Riksbank’s Rate Plans Draw Focus as Prices Spike
Sweden’s central bank will this week reveal if a buoyant economic recovery and inflation that is heading toward the fastest since 2008 are reason enough to bring forward plans for tightening monetary policy.
Economists don’t expect the Riksbank to change its interest rate on Tuesday, while investors are focusing on whether officials reckon the benchmark, now at zero, should increase by the third quarter of 2024. They have so far indicated no change by then.
The central bank is currently tapering its 700-billion-kronor ($80 billion) asset-purchase program, and earlier unwinding of that hoard is also possible.

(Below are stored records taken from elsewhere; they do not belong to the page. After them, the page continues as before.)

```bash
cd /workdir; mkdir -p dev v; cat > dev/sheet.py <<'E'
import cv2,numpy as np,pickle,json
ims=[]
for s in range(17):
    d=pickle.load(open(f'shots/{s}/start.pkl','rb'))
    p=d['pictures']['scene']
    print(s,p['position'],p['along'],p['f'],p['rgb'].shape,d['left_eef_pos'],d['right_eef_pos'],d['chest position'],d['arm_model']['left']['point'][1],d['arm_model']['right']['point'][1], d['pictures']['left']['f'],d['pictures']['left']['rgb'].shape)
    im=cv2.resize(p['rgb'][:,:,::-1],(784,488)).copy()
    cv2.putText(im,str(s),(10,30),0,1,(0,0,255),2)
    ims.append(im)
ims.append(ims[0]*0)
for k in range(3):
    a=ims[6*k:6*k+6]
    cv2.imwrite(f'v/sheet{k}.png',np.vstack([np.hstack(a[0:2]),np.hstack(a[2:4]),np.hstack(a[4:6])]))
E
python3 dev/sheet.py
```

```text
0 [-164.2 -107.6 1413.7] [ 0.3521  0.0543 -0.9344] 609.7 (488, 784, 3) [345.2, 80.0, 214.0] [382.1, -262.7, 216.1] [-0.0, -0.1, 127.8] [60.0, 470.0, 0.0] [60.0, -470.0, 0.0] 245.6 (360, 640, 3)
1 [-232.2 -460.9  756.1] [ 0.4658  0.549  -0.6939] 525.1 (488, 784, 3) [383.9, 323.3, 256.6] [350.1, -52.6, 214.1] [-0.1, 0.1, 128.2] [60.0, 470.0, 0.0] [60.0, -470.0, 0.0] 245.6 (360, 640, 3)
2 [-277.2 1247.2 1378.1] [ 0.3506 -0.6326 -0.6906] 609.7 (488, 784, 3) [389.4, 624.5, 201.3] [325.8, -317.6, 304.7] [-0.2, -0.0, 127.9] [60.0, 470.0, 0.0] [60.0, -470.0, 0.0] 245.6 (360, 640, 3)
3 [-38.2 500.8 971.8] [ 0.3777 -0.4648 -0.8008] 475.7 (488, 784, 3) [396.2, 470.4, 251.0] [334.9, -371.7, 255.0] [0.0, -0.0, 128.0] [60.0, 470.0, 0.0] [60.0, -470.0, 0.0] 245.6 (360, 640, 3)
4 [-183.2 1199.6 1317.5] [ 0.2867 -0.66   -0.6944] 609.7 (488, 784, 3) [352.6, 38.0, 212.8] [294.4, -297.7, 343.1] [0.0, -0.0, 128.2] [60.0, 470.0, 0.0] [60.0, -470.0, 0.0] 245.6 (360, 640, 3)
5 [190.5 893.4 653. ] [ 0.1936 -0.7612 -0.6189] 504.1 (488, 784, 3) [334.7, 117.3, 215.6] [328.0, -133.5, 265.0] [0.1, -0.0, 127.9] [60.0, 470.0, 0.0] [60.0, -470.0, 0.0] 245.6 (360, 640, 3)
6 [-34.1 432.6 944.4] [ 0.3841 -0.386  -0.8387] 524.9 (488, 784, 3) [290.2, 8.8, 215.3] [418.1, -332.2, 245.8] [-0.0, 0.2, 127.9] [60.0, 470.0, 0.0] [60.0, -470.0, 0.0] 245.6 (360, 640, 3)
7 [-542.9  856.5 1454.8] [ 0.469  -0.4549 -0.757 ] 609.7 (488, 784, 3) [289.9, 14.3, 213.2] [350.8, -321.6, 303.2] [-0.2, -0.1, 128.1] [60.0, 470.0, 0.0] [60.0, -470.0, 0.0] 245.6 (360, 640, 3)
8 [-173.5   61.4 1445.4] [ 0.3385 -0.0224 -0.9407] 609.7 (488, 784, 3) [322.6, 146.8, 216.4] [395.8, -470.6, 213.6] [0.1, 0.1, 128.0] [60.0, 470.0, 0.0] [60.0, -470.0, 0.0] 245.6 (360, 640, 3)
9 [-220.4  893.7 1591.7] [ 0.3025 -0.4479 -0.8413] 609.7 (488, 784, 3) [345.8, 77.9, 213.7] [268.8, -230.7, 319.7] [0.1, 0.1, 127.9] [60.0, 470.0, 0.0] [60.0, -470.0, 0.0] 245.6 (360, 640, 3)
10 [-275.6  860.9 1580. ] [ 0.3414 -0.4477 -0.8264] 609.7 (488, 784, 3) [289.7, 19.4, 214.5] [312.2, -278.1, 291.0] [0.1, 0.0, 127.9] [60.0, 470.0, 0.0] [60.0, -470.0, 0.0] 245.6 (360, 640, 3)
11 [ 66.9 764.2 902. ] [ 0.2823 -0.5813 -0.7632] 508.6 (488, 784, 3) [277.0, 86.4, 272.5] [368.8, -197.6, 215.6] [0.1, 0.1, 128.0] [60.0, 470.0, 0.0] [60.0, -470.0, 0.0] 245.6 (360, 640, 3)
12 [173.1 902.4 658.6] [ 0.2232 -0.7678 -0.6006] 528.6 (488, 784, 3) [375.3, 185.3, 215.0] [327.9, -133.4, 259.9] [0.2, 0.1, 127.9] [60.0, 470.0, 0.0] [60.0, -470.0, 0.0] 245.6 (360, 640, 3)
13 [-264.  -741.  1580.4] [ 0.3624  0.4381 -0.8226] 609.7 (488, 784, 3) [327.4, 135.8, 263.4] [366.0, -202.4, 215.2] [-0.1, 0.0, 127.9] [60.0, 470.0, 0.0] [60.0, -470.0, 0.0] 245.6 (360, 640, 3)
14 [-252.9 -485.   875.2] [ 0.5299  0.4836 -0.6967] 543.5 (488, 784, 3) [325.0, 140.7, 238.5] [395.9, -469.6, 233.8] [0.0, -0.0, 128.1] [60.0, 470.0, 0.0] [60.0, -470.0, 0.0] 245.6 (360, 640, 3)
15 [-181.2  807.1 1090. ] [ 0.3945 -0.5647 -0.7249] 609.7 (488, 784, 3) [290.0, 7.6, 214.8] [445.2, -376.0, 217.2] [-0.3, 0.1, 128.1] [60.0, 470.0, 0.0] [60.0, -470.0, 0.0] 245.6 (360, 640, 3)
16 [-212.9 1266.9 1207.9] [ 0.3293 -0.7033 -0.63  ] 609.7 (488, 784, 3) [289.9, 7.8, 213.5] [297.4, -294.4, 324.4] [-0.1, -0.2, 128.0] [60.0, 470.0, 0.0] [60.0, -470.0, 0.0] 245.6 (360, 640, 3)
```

In contrast to neighboring Norway, which is poised to raise rates this week, the Riksbank has been one of the more dovish central banks in the advanced world until now. Officials have insisted Sweden’s inflation spike is temporary, with the delta variant of the coronavirus still clouding the outlook in the biggest Nordic economy.
“We think that the board is coming closer to signaling some probability of a rate hike at the end of the forecasting horizon,” SEB strategists Olle Holmgren and Lina Fransson said in a research report. Still, “we think the board will wait for more confirmation that the recovery is on track.“
Swedish fixed-income investors are split on the outcome of the decision. A majority of 58% reckon the Riksbank will keep the same outlook for its key rate throughout the forecasting period, while about 38% predict the rate path will indicate some probability for a hike, according to according to a survey by SEB released Monday.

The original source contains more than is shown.